1.3 Tabla Periódica

Overview of the Periodic Table

Introduction to Dmitri Mendeleev

• The video begins with an introduction to Dmitri Mendeleev, recognized as the father of the periodic table.

• In 1869, Mendeleev published a table of elements arranged by increasing atomic mass and discovered the periodicity of elements.

Development of Atomic Number

• In 1913, Henry Moseley determined the number of protons in each element, leading to the concept of atomic number.

• Elements are now organized by increasing atomic numbers rather than atomic masses, which is crucial for understanding modern periodic tables.

Structure of the Periodic Table

• The periodic table consists of periods (rows) indicating energy levels and groups (columns) representing valence electrons.

• For example, magnesium in group 2A has 2 valence electrons; chlorine in group 7A has 7 valence electrons.

Groups and Families in the Periodic Table

Classification of Groups

• Each group in the periodic table has a specific name:

• Group 1A: Alkali metals

• Group 2A: Alkaline earth metals

• Group 3A: Boron family

• Group 4A: Carbon family

• Group 5A: Nitrogen family

• Group 6A: Oxygen family

• Group 7A: Halogens

• Group 8A: Noble gases.

Focus on Representative Elements

• The video emphasizes studying group A (representative elements), while group B (transition elements) will not be covered extensively.

Energy Levels and Orbitals

Sublevels and Electron Capacity

• The periodic table is divided into four blocks based on sublevels:

• s block can hold up to 2 electrons,

• p block can hold up to 6 electrons,

• d block can hold up to 10 electrons,

• f block can hold up to 14 electrons.

Metals vs. Nonmetals

Classification by Properties

• Jake von Berzelius classified elements into metals and nonmetals; this video expands on that classification including metalloids.
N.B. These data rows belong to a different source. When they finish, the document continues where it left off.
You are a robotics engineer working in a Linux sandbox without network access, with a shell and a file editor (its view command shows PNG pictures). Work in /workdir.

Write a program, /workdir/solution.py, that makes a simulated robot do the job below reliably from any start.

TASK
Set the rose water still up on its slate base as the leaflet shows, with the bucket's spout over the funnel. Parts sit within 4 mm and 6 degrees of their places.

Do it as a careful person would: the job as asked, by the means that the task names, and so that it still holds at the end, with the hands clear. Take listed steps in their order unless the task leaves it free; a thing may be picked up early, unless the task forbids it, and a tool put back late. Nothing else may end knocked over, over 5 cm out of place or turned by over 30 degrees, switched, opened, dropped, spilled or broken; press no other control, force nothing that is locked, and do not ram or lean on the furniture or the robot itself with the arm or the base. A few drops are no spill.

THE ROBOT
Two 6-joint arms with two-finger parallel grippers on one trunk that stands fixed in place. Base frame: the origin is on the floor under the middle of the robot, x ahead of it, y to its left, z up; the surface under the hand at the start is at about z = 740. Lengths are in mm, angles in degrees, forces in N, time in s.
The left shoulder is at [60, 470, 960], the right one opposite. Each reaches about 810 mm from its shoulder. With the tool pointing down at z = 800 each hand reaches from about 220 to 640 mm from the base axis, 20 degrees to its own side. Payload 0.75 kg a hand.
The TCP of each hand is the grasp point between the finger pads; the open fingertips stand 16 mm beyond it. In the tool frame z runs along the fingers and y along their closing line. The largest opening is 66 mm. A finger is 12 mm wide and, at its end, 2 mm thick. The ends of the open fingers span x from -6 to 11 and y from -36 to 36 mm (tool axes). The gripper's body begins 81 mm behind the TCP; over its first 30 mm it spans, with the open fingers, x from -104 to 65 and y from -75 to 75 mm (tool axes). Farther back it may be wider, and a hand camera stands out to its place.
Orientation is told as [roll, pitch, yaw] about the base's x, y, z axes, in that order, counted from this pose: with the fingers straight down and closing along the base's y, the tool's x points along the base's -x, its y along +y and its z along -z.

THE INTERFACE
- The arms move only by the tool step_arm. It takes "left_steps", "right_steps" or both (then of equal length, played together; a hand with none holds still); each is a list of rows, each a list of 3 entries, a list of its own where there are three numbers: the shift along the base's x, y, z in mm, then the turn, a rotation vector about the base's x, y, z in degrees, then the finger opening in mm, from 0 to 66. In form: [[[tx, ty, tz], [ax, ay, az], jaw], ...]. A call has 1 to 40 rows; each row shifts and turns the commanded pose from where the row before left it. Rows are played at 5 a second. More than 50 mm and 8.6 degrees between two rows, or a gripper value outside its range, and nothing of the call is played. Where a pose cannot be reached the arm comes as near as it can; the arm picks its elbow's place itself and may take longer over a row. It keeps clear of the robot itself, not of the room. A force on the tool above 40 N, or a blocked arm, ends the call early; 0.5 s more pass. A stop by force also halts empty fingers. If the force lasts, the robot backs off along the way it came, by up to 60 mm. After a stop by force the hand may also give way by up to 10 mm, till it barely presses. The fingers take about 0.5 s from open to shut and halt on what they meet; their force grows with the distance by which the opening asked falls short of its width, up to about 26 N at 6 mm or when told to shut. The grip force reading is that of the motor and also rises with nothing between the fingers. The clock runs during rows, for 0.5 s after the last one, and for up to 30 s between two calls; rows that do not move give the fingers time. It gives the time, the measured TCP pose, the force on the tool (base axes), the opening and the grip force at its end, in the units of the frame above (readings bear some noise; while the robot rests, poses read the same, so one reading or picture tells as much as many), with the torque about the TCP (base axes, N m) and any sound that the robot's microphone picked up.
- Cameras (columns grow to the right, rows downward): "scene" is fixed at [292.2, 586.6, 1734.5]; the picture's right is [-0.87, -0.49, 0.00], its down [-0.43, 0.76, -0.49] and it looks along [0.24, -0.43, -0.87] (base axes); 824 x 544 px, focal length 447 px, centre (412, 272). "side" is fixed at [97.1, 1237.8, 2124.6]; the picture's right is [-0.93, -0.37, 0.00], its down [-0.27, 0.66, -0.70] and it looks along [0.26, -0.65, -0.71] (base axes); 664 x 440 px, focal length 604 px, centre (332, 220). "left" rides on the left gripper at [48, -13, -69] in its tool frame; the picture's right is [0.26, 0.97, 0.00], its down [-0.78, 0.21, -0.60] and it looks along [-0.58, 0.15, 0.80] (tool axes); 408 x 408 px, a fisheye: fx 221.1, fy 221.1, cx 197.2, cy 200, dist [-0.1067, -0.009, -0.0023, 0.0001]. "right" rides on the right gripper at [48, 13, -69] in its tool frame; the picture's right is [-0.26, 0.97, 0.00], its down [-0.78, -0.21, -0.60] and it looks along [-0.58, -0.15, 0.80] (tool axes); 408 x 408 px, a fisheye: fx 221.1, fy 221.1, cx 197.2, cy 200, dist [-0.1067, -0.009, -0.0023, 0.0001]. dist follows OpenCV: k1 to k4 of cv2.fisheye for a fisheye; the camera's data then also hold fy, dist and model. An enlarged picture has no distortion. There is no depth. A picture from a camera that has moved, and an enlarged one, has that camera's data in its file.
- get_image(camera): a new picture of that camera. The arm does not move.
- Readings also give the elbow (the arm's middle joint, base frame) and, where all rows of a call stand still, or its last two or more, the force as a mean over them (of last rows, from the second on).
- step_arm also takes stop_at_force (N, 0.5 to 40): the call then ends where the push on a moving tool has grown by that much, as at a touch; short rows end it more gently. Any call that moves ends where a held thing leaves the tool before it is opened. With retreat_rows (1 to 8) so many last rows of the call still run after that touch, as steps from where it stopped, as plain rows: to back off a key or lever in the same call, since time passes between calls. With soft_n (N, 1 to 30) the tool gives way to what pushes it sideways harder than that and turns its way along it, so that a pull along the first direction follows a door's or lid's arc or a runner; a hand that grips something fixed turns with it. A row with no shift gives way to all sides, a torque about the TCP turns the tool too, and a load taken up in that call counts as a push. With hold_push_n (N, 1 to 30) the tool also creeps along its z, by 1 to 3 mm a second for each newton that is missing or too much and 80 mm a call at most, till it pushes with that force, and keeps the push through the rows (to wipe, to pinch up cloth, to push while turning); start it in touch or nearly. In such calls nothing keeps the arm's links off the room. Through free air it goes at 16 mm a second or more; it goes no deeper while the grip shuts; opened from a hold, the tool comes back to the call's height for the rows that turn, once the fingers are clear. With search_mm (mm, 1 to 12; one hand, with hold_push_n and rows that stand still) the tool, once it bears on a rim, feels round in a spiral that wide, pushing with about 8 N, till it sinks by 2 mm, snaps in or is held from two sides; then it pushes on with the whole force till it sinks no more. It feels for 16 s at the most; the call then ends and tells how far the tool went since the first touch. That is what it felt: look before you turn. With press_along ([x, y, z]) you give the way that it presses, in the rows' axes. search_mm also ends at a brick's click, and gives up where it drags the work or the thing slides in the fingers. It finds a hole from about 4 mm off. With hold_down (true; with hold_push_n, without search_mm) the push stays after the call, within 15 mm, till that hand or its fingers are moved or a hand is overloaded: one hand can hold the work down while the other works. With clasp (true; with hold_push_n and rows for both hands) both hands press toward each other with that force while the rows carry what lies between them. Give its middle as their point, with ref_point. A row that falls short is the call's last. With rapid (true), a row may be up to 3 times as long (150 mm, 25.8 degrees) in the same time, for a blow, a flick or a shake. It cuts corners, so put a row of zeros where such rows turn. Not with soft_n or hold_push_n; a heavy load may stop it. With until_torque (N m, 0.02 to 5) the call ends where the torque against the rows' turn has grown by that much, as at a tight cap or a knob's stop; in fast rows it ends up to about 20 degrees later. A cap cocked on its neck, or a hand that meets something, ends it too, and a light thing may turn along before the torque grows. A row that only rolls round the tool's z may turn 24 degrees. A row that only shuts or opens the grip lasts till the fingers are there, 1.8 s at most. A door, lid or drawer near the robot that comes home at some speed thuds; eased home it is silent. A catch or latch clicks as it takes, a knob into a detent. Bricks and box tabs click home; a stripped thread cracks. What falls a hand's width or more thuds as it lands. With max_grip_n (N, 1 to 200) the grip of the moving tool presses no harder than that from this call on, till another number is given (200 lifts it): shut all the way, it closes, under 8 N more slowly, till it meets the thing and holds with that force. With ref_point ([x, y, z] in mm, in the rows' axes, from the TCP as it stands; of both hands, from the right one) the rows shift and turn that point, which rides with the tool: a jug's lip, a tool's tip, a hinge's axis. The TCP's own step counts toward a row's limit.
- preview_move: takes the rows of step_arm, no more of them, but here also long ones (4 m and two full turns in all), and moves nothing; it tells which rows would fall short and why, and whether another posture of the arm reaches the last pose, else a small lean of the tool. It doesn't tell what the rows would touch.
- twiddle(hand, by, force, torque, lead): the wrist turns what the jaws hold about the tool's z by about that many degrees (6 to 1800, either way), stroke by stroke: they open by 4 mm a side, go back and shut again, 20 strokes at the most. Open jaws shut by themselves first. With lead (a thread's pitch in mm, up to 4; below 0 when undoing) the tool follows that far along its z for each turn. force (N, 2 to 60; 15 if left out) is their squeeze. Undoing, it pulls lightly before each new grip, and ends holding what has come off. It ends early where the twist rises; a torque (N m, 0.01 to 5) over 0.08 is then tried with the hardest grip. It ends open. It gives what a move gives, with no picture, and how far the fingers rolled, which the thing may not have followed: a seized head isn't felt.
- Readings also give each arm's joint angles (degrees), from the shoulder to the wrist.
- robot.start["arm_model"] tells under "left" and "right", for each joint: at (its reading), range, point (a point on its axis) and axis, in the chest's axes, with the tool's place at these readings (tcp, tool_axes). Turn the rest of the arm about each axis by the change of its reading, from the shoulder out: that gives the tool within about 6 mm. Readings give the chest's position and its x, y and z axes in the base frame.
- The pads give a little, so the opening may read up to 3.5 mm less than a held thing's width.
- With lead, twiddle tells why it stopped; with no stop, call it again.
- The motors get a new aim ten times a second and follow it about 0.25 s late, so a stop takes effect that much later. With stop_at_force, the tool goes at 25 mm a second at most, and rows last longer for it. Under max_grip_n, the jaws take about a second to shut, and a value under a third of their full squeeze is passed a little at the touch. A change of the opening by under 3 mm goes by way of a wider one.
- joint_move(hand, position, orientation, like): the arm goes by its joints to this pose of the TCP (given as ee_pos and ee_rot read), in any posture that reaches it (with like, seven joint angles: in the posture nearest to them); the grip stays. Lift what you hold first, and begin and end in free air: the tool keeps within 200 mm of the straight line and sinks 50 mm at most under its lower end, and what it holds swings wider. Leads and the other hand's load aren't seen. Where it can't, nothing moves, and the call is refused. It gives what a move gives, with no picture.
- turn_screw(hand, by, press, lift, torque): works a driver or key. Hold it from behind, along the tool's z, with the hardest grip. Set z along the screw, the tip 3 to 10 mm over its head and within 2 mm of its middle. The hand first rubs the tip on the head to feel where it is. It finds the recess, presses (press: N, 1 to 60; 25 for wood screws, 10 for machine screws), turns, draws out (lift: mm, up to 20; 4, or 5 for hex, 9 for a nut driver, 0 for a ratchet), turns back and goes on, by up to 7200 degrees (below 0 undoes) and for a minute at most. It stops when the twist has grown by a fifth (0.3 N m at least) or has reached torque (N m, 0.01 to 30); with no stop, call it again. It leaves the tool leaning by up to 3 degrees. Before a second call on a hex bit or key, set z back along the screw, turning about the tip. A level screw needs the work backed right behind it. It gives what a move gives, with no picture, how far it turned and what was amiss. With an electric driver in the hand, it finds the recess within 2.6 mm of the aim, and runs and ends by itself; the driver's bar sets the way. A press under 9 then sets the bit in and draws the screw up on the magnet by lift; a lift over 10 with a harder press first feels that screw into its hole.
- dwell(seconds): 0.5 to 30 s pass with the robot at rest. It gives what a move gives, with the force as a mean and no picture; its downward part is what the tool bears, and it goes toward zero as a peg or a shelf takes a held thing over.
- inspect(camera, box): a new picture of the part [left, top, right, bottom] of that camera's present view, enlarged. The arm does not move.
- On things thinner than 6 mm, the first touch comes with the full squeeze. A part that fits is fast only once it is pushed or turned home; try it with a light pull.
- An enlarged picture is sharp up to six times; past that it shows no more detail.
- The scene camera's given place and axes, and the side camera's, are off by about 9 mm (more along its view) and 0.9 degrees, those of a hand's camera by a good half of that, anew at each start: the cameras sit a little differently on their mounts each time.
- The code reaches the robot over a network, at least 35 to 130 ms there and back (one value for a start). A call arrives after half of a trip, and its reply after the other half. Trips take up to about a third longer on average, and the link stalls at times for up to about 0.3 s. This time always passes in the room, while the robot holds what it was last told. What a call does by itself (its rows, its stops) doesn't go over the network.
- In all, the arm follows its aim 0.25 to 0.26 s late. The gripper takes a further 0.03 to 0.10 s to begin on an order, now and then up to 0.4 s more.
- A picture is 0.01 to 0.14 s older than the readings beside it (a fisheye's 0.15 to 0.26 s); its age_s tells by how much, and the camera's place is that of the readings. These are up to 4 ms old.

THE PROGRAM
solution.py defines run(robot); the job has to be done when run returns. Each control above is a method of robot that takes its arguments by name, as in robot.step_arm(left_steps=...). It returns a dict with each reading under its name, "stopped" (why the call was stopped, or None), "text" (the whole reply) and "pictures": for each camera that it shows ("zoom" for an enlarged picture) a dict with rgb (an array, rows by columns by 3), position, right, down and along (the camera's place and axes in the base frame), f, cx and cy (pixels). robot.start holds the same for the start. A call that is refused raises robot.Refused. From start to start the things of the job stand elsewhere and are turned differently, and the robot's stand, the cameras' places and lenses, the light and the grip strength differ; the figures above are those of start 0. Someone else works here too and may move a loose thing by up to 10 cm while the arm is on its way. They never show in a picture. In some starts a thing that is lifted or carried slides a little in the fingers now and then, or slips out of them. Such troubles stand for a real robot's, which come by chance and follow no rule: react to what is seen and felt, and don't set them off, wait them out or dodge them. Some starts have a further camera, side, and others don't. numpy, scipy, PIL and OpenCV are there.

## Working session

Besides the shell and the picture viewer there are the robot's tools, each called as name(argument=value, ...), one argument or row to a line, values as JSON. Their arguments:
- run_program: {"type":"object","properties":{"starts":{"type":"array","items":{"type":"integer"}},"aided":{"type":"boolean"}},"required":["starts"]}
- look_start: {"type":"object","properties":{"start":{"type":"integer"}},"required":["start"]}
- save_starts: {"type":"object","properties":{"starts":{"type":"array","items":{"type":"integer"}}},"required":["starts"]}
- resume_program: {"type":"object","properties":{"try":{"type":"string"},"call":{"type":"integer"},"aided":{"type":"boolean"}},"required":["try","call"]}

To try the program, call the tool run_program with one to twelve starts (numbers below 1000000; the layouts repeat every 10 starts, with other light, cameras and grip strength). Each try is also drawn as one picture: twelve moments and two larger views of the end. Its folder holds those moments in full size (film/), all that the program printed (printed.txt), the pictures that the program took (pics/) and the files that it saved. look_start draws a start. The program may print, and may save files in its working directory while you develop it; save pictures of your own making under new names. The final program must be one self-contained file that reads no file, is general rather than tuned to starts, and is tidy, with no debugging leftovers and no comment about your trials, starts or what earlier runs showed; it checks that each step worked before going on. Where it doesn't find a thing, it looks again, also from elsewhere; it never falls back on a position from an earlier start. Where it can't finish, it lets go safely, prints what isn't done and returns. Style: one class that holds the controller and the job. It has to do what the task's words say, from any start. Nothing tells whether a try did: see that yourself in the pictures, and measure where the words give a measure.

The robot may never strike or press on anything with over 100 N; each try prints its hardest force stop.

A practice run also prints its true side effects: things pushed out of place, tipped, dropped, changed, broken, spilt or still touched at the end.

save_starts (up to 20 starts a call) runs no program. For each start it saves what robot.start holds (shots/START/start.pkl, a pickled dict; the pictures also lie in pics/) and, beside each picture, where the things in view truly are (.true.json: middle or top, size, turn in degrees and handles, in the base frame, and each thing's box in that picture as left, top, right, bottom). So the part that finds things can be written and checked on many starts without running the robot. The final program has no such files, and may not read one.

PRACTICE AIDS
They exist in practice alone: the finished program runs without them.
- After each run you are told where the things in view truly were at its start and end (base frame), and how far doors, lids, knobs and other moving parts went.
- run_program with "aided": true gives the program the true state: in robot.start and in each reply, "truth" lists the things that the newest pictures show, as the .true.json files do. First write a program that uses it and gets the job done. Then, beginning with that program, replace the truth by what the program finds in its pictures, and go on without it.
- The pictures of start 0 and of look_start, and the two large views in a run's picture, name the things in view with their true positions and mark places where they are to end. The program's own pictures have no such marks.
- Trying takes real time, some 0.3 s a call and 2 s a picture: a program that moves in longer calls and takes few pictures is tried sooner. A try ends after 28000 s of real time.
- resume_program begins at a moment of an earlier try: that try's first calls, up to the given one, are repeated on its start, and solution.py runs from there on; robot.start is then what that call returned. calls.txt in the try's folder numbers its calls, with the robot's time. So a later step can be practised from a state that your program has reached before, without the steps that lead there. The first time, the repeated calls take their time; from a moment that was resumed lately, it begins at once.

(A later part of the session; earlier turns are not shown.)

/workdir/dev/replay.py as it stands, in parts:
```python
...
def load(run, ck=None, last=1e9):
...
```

• Metalloids include boron, silicon, germanium, arsenic, antimony, tellurium, and polonium.

Trends in Metallic Character

• Metallic character increases from right to left across a period and from top to bottom within a group. For instance:

• Potassium has high metallic character in period four.

• Francium exhibits high metallic character within group IA.

Properties of Metals and Nonmetals

Characteristics of Metals

• Metals are shiny (luster), malleable (can be shaped), ductile (can be drawn into wires).

• They have high melting/boiling points requiring significant energy for phase changes.

• Good conductors of heat/electricity located centrally/leftward on the periodic table.

Characteristics of Nonmetals

• Nonmetals lack luster; they are neither malleable nor ductile.

• They have low melting/boiling points compared to metals.

Understanding Periodic Properties of Elements

Characteristics of Nonmetals and Metalloids

• Nonmetals require low temperatures to exist and are poor conductors of heat and electricity, with hydrogen being an exception.

• These elements are located in the upper right corner of the periodic table and can either gain electrons (reduction) or lose electrons (oxidation).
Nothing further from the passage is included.